La mia intenzione era di presentarvi in successione le tre parti di Ma veniamo veramente all’Africa?, anche perché questi tre articoli sono tre parti di un’unica conferenza da me tenuta lo scorso gennaio qui a Trieste alla Casa del Combattente, e poi, come avete visto, era più di un semestre che cercavo il momento adatto per collocarli sulle pagine elettroniche di “Ereticamente”, ma c’è un ma non trascurabile, il fatto che con il lavoro di aggiornamento dell’attività dei gruppi FB, che poi costituiscono un collettore estremamente utile di tutte le novità sulla tematica delle origini che appaiono sulle più disparate pubblicazioni e siti scientifici, siamo rimasti fermi alla metà di giugno.
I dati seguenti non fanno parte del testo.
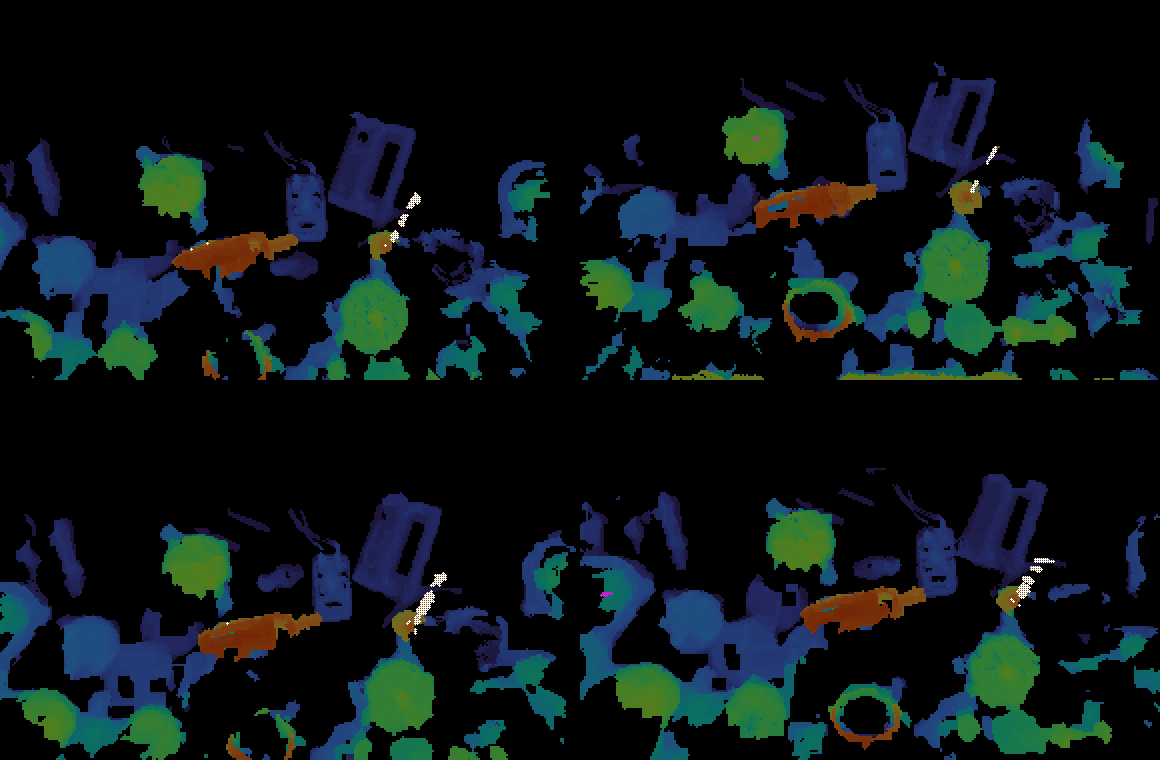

Ecco quindi adesso un’altra Ahnenerbe di aggiornamento, cui seguiranno le due parti successive della mia conferenza. Vuol dire che avremo un’estate dedicata principalmente all’esplorazione delle tematiche delle origini.
Con ciò, tuttavia, il nostro discorso è ben lontano dall’essere concluso, infatti, domenica 1 luglio nell’ambito del festival celtico triestino Triskell, ho tenuto una conferenza il cui testo vorrei del pari presentarvi, dedicata a un’analisi del fenomeno megalitico sul continente europeo, e si tratta di un argomento le cui implicazioni anche politiche certamente sfuggono a un pubblico generalista, ma non certamente a noi che sappiamo che si tratta di reagire alla minimizzazione del ruolo del nostro continente nella civiltà umana, così come essa ci viene presentata dalla cultura ufficiale, dai testi scolastici, dalle trasmissioni divulgative e via dicendo, minimizzazione che ha lo scopo di addormentare le coscienze per impedirci di reagire alla progressiva sostituzione etnica, assumendo in questo una funzione del tutto analoga alla diffusione della favola dell’Out of Africa.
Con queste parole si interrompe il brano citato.